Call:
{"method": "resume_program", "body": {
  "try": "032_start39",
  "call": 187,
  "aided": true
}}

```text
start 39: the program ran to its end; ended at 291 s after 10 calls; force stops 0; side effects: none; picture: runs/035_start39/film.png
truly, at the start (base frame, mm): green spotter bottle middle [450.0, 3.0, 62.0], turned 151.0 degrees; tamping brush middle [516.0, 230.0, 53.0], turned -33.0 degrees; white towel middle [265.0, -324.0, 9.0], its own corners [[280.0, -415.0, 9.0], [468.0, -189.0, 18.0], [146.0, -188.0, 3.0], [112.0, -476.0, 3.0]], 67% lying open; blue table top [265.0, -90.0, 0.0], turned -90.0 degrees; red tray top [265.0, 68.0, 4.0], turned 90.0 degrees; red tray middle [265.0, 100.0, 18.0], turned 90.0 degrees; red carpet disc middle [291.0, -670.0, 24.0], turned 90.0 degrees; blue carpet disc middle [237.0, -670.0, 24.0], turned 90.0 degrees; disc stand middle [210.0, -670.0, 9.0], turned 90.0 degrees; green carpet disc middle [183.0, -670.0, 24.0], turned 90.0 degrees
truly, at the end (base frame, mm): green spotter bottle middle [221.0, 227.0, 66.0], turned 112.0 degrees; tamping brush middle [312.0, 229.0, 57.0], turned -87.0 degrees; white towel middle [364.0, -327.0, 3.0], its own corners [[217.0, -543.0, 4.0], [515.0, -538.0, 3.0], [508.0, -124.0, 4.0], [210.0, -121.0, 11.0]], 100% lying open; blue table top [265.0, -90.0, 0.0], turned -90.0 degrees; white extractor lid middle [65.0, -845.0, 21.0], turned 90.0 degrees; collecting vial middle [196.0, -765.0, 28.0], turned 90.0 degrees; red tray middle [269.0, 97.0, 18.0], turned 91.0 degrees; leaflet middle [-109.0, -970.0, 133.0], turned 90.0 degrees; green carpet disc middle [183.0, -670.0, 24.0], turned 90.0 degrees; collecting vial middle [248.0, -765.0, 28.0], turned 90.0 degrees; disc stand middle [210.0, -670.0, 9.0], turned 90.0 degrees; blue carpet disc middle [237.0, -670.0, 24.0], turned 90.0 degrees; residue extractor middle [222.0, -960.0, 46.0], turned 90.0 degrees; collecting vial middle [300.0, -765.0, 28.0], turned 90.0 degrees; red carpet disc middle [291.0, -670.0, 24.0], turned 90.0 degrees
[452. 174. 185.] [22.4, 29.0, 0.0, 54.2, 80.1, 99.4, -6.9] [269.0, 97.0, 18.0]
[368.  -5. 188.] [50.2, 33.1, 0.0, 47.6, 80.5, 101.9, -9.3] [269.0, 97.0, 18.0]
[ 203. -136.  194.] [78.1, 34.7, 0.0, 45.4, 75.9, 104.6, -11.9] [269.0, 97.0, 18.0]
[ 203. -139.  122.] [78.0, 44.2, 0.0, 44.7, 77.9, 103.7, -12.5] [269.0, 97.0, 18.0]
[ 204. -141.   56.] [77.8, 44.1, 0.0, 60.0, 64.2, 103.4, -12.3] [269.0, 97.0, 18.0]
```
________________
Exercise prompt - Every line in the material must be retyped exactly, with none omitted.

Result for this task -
Call:
{"method": "resume_program", "body": {
  "try": "032_start39",
  "call": 187,
  "aided": true
}}

```text
start 39: the program ran to its end; ended at 291 s after 10 calls; force stops 0; side effects: none; picture: runs/035_start39/film.png
truly, at the start (base frame, mm): green spotter bottle middle [450.0, 3.0, 62.0], turned 151.0 degrees; tamping brush middle [516.0, 230.0, 53.0], turned -33.0 degrees; white towel middle [265.0, -324.0, 9.0], its own corners [[280.0, -415.0, 9.0], [468.0, -189.0, 18.0], [146.0, -188.0, 3.0], [112.0, -476.0, 3.0]], 67% lying open; blue table top [265.0, -90.0, 0.0], turned -90.0 degrees; red tray top [265.0, 68.0, 4.0], turned 90.0 degrees; red tray middle [265.0, 100.0, 18.0], turned 90.0 degrees; red carpet disc middle [291.0, -670.0, 24.0], turned 90.0 degrees; blue carpet disc middle [237.0, -670.0, 24.0], turned 90.0 degrees; disc stand middle [210.0, -670.0, 9.0], turned 90.0 degrees; green carpet disc middle [183.0, -670.0, 24.0], turned 90.0 degrees
truly, at the end (base frame, mm): green spotter bottle middle [221.0, 227.0, 66.0], turned 112.0 degrees; tamping brush middle [312.0, 229.0, 57.0], turned -87.0 degrees; white towel middle [364.0, -327.0, 3.0], its own corners [[217.0, -543.0, 4.0], [515.0, -538.0, 3.0], [508.0, -124.0, 4.0], [210.0, -121.0, 11.0]], 100% lying open; blue table top [265.0, -90.0, 0.0], turned -90.0 degrees; white extractor lid middle [65.0, -845.0, 21.0], turned 90.0 degrees; collecting vial middle [196.0, -765.0, 28.0], turned 90.0 degrees; red tray middle [269.0, 97.0, 18.0], turned 91.0 degrees; leaflet middle [-109.0, -970.0, 133.0], turned 90.0 degrees; green carpet disc middle [183.0, -670.0, 24.0], turned 90.0 degrees; collecting vial middle [248.0, -765.0, 28.0], turned 90.0 degrees; disc stand middle [210.0, -670.0, 9.0], turned 90.0 degrees; blue carpet disc middle [237.0, -670.0, 24.0], turned 90.0 degrees; residue extractor middle [222.0, -960.0, 46.0], turned 90.0 degrees; collecting vial middle [300.0, -765.0, 28.0], turned 90.0 degrees; red carpet disc middle [291.0, -670.0, 24.0], turned 90.0 degrees
[452. 174. 185.] [22.4, 29.0, 0.0, 54.2, 80.1, 99.4, -6.9] [269.0, 97.0, 18.0]
[368.  -5. 188.] [50.2, 33.1, 0.0, 47.6, 80.5, 101.9, -9.3] [269.0, 97.0, 18.0]
[ 203. -136.  194.] [78.1, 34.7, 0.0, 45.4, 75.9, 104.6, -11.9] [269.0, 97.0, 18.0]
[ 203. -139.  122.] [78.0, 44.2, 0.0, 44.7, 77.9, 103.7, -12.5] [269.0, 97.0, 18.0]
[ 204. -141.   56.] [77.8, 44.1, 0.0, 60.0, 64.2, 103.4, -12.3] [269.0, 97.0, 18.0]
```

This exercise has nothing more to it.